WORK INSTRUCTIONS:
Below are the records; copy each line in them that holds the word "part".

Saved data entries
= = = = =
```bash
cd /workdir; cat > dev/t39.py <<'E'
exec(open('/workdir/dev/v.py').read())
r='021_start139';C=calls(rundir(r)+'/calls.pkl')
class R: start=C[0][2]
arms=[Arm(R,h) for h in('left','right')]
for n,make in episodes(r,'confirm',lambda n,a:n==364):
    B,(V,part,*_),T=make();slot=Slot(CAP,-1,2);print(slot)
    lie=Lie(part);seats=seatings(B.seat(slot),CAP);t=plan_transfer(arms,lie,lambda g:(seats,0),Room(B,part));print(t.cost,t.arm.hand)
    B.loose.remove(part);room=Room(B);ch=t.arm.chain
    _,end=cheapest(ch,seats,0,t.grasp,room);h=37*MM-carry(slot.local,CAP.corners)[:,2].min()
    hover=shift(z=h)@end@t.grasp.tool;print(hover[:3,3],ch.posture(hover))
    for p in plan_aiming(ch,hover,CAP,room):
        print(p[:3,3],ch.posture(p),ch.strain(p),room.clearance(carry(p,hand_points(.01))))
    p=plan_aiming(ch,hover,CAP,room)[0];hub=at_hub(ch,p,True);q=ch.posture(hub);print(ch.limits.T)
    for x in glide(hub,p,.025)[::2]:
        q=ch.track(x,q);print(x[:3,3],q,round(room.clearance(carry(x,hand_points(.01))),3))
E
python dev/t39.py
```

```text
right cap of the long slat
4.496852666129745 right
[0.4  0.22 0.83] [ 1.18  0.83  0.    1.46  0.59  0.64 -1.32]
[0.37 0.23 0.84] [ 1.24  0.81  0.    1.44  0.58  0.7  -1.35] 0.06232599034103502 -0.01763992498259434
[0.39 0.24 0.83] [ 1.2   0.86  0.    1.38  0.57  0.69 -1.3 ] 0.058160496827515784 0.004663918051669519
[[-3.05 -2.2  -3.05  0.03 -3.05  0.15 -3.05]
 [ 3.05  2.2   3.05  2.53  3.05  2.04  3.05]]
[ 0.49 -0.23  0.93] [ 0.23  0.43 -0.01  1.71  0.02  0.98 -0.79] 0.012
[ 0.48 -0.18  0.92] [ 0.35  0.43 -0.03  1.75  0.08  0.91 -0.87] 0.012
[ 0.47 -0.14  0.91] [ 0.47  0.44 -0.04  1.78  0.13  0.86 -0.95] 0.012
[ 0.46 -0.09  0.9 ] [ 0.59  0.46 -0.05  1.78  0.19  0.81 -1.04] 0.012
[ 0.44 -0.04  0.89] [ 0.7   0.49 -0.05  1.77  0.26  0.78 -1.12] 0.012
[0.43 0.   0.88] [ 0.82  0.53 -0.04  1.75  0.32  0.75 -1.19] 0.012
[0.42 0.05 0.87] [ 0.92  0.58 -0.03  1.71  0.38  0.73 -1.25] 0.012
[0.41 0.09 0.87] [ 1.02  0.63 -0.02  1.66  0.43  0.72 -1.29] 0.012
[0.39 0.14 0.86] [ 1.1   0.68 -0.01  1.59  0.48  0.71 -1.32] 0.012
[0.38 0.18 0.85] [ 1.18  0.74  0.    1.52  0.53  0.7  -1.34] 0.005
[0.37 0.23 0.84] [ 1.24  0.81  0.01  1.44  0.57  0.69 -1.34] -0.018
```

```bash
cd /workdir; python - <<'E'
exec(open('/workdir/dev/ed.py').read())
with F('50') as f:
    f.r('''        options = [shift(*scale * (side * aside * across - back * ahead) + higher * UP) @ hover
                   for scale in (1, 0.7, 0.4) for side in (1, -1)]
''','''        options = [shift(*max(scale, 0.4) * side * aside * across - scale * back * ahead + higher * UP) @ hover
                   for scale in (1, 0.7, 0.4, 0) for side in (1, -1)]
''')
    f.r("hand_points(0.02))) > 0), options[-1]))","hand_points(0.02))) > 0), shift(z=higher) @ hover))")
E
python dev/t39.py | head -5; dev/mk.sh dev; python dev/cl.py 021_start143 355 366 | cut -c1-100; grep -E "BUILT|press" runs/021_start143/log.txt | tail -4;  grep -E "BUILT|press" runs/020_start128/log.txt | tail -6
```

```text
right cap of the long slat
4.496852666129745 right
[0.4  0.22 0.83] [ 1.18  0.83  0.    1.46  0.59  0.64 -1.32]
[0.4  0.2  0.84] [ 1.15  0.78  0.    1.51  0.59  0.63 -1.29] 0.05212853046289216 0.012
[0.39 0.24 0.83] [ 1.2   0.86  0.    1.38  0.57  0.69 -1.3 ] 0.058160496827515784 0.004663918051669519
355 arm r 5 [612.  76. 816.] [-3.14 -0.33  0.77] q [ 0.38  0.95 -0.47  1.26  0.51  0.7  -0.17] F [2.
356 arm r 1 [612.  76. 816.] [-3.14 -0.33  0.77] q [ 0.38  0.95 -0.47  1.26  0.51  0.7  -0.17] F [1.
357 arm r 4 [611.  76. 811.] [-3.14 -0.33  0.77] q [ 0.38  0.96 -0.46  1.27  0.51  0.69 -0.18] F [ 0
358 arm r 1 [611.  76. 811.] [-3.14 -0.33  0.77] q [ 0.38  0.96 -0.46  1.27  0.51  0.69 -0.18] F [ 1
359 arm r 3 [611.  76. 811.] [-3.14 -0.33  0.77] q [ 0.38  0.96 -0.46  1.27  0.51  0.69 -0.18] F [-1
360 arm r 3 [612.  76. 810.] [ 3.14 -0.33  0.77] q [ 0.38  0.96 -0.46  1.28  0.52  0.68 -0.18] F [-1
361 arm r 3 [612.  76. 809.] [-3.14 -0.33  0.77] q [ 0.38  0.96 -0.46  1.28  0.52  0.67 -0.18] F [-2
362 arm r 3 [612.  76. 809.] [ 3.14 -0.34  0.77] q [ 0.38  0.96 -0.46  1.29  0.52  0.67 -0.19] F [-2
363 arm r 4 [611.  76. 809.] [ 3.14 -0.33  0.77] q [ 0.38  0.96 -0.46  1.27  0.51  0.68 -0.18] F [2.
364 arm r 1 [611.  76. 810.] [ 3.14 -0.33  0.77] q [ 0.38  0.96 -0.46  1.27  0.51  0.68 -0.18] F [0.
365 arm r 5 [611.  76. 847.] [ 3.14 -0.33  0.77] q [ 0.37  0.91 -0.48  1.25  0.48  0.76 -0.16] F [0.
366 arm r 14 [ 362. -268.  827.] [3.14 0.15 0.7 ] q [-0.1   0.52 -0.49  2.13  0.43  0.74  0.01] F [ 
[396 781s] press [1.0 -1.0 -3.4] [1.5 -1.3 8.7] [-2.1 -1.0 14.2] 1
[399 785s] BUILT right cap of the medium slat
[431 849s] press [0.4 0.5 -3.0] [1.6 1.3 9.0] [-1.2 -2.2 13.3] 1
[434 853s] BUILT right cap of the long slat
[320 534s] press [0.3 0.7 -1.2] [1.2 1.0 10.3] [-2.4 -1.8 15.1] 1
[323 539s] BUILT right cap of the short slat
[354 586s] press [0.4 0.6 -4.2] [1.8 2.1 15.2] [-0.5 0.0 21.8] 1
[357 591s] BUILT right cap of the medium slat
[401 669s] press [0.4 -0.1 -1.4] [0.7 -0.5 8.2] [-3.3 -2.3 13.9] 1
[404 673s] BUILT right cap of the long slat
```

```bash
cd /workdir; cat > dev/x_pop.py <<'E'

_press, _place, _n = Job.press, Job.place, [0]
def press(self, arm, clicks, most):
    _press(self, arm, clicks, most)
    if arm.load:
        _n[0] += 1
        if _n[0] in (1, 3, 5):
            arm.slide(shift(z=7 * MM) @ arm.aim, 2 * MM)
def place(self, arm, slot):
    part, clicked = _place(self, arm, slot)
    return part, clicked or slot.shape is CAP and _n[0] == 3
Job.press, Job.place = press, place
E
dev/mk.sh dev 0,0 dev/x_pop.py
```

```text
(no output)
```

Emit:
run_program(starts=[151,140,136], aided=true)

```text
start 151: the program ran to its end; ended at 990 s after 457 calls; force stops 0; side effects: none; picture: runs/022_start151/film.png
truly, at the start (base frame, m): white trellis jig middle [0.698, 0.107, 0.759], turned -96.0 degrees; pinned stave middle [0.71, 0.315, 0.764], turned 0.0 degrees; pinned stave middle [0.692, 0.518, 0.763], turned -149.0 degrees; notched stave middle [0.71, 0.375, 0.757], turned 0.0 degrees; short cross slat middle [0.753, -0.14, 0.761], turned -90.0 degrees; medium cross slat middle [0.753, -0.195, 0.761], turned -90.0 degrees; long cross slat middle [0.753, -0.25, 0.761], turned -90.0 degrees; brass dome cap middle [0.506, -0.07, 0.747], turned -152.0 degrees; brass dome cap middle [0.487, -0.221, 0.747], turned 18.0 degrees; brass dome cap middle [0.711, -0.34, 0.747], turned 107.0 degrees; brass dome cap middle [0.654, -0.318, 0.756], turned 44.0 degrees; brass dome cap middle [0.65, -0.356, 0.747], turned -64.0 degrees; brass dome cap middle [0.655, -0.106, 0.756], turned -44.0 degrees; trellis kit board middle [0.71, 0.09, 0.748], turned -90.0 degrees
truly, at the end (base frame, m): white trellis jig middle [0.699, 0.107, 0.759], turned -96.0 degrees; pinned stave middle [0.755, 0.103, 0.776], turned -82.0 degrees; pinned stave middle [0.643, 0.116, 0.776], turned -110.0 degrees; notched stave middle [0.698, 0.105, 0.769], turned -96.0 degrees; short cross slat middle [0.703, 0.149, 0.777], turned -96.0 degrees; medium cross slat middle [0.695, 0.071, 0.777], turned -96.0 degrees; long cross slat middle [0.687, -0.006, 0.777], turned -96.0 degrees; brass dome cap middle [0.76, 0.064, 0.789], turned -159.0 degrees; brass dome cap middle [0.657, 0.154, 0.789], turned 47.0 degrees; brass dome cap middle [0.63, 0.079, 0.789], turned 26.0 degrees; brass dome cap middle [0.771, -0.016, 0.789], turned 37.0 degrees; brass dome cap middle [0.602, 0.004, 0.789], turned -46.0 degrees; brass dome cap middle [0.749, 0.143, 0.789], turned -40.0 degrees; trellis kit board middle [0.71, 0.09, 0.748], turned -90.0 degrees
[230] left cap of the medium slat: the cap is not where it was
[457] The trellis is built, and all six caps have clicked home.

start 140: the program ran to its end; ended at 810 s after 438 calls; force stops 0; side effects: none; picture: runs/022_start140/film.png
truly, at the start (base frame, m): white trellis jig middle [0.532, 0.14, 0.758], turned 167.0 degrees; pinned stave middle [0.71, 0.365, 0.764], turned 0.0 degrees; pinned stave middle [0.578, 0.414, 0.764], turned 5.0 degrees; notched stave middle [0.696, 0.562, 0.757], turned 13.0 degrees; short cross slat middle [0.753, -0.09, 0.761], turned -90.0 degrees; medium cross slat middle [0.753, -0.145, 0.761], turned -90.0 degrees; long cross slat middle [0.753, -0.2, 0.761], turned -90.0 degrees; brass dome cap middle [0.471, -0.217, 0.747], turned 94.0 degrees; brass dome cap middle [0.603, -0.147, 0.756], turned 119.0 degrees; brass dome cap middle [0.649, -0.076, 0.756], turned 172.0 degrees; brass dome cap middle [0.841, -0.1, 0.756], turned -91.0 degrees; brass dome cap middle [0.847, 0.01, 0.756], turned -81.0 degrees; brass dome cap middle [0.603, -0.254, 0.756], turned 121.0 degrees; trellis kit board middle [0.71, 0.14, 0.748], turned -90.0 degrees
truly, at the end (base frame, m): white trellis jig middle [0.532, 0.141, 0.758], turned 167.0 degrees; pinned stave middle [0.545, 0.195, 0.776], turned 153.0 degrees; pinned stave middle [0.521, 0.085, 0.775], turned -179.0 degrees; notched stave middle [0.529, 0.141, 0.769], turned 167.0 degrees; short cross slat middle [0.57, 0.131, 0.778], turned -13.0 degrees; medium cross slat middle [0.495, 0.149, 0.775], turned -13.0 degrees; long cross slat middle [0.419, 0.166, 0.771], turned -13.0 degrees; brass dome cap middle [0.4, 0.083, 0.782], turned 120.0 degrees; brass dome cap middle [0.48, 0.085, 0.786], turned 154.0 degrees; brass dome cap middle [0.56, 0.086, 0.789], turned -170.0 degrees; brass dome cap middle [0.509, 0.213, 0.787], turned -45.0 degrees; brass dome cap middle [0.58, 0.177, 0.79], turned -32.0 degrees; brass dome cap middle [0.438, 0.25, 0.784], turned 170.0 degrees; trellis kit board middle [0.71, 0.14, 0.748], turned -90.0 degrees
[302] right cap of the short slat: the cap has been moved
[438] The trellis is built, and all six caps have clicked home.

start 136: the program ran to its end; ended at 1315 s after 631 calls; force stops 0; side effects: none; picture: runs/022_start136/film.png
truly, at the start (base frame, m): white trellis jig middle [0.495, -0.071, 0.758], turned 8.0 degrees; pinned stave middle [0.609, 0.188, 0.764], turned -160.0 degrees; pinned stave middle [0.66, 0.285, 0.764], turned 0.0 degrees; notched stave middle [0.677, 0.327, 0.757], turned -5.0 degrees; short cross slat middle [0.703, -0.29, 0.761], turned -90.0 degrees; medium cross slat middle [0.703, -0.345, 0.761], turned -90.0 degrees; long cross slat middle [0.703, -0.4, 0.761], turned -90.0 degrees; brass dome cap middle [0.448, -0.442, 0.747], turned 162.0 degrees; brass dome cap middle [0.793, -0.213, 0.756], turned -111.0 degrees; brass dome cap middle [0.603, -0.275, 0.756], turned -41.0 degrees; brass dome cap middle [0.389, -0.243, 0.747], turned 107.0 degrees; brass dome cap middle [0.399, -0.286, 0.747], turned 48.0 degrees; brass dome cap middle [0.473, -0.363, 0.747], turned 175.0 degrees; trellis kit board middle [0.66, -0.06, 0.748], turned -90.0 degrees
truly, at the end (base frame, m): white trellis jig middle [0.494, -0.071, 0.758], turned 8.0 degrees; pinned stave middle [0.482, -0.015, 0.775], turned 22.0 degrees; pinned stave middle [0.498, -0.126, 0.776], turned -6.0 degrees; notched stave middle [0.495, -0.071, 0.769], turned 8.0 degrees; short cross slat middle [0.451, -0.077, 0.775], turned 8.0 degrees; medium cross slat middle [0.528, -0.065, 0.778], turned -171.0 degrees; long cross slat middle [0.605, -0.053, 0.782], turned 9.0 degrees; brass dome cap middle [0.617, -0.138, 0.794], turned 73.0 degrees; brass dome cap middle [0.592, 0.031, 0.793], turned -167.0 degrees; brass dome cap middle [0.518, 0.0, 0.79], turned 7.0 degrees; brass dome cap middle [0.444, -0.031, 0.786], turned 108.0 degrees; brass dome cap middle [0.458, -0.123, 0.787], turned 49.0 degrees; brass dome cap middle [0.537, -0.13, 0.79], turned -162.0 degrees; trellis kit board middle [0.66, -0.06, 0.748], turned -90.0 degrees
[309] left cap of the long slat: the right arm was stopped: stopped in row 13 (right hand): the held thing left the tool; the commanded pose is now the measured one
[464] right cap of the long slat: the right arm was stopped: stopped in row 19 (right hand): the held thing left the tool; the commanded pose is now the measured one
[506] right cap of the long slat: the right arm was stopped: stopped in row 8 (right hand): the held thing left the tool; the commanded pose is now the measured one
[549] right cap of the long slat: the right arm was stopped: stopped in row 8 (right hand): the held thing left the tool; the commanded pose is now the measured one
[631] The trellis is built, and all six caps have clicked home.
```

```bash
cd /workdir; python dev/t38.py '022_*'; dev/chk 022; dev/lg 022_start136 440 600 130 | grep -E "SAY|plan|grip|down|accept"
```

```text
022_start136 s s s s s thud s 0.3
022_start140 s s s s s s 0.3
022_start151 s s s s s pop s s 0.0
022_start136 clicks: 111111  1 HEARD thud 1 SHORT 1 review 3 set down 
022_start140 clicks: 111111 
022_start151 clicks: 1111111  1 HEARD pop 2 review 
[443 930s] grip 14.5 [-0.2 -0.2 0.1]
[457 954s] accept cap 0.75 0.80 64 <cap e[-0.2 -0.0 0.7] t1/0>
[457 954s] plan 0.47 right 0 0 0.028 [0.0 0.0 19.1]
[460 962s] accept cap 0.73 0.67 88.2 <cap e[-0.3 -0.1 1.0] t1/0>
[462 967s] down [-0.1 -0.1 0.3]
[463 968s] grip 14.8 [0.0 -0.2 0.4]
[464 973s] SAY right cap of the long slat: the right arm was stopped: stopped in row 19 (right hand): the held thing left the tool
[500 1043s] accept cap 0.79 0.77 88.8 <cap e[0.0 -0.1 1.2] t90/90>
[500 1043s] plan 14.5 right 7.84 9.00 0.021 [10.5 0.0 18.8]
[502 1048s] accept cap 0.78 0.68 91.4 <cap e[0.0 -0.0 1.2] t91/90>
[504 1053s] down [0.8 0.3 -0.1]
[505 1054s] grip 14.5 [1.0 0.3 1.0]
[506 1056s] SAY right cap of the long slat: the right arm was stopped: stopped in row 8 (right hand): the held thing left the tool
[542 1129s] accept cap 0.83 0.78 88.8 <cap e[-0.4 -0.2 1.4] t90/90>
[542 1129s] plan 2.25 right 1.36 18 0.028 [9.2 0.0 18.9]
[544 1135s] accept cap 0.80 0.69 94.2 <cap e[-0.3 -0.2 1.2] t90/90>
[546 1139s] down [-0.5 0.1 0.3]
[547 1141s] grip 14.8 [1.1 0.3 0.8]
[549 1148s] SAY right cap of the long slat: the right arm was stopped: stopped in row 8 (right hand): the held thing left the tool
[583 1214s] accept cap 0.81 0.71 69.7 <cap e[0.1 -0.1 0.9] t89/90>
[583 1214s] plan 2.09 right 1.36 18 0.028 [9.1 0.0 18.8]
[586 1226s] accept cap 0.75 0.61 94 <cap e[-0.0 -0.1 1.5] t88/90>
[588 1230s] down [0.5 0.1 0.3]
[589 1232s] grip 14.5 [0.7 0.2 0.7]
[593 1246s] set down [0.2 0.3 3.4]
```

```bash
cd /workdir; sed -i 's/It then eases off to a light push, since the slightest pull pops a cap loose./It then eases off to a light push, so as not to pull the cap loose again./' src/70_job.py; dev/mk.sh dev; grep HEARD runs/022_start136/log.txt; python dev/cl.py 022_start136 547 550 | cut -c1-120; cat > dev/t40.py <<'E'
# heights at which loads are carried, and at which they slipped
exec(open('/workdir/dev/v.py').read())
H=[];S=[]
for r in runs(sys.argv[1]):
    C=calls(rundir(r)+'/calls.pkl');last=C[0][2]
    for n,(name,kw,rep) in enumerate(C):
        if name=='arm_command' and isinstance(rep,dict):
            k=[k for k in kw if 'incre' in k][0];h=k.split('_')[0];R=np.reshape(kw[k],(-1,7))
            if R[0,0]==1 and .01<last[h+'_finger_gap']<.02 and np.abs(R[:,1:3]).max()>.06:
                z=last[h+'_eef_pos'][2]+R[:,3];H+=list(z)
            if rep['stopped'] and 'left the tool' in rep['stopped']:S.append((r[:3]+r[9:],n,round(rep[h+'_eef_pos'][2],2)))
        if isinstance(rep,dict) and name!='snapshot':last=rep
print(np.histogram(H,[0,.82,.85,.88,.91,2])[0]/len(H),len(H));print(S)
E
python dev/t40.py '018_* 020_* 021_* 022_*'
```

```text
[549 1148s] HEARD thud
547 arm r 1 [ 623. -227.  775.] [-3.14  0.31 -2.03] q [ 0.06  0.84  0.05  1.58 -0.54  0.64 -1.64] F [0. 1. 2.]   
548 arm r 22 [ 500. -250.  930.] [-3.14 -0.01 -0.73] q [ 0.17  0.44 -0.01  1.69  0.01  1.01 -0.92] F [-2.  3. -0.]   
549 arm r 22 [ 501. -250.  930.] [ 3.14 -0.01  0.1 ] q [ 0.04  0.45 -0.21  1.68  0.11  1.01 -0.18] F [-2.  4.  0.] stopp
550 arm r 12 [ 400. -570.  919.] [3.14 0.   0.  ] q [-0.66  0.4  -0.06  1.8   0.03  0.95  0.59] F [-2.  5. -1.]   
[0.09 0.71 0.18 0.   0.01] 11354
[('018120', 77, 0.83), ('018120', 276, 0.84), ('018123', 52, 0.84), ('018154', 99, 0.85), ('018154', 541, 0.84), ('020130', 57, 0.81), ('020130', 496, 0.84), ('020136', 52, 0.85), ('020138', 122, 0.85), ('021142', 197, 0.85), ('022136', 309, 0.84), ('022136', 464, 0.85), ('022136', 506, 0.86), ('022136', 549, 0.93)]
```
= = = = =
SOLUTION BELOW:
    B,(V,part,*_),T=make();slot=Slot(CAP,-1,2);print(slot)
    lie=Lie(part);seats=seatings(B.seat(slot),CAP);t=plan_transfer(arms,lie,lambda g:(seats,0),Room(B,part));print(t.cost,t.arm.hand)
    B.loose.remove(part);room=Room(B);ch=t.arm.chain
    part, clicked = _place(self, arm, slot)
    return part, clicked or slot.shape is CAP and _n[0] == 3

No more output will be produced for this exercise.